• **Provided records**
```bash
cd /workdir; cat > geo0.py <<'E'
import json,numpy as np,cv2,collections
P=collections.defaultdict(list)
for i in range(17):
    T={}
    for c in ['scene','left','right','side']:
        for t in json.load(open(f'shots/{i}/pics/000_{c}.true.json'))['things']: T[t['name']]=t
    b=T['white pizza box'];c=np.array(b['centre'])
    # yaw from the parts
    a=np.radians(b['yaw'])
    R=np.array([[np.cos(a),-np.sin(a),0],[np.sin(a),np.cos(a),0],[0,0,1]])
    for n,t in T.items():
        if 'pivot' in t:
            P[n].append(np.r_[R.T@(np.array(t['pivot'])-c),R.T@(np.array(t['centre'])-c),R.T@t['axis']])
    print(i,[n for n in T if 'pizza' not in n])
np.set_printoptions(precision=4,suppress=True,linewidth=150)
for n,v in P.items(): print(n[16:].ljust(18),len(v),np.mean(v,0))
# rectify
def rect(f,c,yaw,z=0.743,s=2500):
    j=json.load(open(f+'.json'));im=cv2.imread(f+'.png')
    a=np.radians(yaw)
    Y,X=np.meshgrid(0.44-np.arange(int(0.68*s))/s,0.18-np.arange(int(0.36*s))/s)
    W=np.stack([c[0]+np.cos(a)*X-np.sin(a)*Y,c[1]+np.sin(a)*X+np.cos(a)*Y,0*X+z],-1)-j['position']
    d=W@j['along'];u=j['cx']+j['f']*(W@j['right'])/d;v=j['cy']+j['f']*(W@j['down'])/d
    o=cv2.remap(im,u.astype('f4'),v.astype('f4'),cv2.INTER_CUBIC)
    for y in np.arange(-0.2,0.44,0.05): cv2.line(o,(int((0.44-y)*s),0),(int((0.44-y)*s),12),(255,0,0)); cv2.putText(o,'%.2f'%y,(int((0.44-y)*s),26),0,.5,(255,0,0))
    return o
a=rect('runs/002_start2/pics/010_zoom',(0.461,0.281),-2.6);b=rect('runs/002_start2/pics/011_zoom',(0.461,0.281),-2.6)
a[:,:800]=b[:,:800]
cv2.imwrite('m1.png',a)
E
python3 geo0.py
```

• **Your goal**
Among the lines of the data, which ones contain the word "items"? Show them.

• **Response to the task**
    for n,t in T.items():
for n,v in P.items(): print(n[16:].ljust(18),len(v),np.mean(v,0))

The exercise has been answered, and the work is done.